Болезнь дочки призывала меня домой, и я сообщил о своем намерении лейтенанту Бойсману, испрашивая разрешения откланяться Цесаревичу и вернуться домой в Киев.
На другой день я еще раз был призван в кабинет Цесаревича, выслушал его и было решено, что я в конце мая или начале июня вернусь сюда с эскизами будущей росписи, и тогда будет окончательно установлено, когда можно будет приступить к самой росписи, после чего я был милостиво отпущен. Откланялся Вел<икому> Князю, простился со всеми, с кем познакомился, и тем же порядком выехал на Боржом, Батум, Одессу — в Киев, потом в Петербург.
Во второй половине марта я был снова в Киеве. Олюшка моя к тому времени начала поправляться, она была уже на ногах. Не сегодня-завтра должна была выехать кататься, а потом отправиться на юг, в Сочи или Крым. Остановились на Крыме — куда выздоровевшая и уехала в сопровождении сестры милосердия, ходившей за ней последний месяц болезни в институте.
Я нанял около Мисхора в Олеизе у Токмаковых дачку «Нюра», на которой перед тем жил больной Горький.
Здоровье Олюшки день ото дня улучшалось, она очень выросла, опять стала весела, но в характере ее появились неровности, которых до болезни и следа не было.

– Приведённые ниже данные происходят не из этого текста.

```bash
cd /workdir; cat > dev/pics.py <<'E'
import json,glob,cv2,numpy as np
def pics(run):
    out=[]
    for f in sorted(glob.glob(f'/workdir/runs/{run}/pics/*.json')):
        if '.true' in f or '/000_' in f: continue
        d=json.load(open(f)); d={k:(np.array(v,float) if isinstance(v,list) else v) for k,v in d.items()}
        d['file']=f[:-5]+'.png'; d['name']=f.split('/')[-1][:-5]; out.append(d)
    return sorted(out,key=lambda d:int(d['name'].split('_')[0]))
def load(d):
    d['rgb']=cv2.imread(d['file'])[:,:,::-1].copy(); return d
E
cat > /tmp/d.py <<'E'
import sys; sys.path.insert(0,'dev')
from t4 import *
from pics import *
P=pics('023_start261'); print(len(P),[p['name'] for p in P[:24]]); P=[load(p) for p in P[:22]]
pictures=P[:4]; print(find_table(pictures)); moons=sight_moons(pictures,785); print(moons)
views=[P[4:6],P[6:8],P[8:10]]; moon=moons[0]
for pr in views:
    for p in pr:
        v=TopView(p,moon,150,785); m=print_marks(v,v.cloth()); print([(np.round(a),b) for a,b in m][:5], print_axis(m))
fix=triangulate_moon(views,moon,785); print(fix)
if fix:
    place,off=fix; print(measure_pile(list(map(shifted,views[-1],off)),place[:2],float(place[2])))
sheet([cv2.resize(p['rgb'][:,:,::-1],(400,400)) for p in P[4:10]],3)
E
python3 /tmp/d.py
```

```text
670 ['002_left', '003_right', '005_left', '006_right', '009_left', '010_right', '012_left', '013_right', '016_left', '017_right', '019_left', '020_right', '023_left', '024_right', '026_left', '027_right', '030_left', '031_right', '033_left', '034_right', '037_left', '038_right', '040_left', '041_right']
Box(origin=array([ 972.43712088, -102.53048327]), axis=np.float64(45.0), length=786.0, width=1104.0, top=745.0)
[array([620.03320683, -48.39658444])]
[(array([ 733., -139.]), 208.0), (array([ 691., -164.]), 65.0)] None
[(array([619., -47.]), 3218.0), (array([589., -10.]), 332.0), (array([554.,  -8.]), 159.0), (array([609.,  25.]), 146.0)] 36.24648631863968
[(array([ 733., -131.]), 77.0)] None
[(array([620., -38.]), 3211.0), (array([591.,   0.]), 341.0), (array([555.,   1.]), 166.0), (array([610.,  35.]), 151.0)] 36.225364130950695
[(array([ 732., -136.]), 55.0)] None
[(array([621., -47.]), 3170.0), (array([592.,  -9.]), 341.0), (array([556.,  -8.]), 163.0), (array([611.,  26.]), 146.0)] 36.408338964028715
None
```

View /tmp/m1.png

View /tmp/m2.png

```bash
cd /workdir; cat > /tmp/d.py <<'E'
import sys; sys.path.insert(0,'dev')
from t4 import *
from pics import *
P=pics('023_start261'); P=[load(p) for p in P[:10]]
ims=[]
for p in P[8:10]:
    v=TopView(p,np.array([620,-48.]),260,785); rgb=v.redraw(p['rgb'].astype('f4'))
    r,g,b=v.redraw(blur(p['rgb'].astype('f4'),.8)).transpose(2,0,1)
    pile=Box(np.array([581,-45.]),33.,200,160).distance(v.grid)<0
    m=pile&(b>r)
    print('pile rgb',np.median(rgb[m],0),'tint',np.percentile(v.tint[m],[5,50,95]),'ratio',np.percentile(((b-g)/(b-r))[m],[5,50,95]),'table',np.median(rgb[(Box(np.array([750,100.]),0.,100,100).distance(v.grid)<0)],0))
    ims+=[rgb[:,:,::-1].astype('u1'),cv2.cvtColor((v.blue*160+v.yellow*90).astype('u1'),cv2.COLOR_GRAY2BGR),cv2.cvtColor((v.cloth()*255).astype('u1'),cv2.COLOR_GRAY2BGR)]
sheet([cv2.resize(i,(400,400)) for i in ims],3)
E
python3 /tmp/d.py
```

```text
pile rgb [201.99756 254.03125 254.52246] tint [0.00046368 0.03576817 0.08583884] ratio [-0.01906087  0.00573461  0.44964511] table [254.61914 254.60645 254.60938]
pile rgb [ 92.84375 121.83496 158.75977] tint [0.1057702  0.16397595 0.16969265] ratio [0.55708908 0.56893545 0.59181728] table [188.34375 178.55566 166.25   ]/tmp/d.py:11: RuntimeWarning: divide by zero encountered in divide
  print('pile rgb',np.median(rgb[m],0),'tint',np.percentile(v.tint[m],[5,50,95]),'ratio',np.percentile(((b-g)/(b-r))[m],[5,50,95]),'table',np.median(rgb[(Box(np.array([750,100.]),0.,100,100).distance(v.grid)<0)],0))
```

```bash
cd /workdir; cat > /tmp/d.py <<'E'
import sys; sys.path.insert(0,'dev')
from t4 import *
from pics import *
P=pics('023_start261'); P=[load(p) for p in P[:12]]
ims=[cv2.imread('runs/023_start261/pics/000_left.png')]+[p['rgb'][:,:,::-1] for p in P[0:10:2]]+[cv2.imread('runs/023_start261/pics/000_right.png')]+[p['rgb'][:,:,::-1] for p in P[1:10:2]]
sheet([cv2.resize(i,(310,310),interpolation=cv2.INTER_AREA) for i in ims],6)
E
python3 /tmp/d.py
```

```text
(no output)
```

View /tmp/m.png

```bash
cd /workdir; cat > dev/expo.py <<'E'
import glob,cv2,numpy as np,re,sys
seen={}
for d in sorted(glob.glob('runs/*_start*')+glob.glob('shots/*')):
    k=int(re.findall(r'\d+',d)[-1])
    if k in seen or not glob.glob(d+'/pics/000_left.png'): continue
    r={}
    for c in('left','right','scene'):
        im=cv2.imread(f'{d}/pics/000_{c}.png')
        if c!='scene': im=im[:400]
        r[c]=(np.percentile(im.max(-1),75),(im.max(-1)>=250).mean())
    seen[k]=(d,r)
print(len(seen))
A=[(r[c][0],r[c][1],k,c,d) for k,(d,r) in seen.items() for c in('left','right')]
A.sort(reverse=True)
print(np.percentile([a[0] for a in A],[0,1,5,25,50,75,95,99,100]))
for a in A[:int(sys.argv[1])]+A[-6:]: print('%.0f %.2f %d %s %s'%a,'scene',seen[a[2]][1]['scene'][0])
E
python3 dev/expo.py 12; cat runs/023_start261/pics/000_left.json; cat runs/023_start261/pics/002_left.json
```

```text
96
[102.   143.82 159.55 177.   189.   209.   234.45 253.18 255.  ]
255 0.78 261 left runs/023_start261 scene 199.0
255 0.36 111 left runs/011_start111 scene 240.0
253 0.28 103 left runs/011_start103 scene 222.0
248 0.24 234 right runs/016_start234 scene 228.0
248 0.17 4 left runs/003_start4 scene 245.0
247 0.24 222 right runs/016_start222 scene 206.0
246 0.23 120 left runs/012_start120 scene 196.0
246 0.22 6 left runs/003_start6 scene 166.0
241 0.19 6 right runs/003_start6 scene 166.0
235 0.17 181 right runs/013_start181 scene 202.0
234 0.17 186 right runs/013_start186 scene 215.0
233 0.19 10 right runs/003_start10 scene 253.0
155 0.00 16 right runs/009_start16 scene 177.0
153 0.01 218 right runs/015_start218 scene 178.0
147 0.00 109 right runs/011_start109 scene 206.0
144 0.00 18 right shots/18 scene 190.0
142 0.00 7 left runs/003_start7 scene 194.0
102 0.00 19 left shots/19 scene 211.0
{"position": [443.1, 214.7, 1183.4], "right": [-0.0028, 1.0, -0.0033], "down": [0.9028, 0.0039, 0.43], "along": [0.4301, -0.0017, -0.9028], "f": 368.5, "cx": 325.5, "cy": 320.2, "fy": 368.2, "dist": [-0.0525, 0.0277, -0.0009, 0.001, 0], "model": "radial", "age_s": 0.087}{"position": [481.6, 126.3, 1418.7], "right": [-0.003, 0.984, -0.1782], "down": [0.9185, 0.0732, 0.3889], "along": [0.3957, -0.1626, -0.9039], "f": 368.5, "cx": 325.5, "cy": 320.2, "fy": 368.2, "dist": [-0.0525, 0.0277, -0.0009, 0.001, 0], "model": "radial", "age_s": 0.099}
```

Она, избалованная за девять месяцев болезни, теперь, здоровая, требовала исключительного к себе внимания, а его-то и недоставало сейчас. Сестра Е-ва, отлично ухаживавшая за тяжко больной, следить за здоровой девочкой не находила в себе ни сил, ни умения. Она скучала, вздыхала, пела, а тем временем Олюшка, чуя за собой слабый надзор, делалась все предприимчивей, и однажды, вернувшись домой, я не нашел ее там. Спросил сестру Е-ву, она тоже не знала, когда и куда исчезла наша больнушка.
Пустились в поиски в разные концы. Я побежал через Мисхор к Алупке и там, за несколько верст от Олеиза, в Алупкинском парке нашел свою дочку, преспокойно игравшую с какой-то девочкой. Я был рад своей находке, а моя беглянка, полуглухая, еще не окрепшая после болезни, была только удивлена тому, что я встревожен, что ее ищут. Объяснила мне, что и сама не помнит, как, гуляя по Мисхорской дороге, попала в Алупку и т. д… Я тотчас же взял извозчика и увез ее.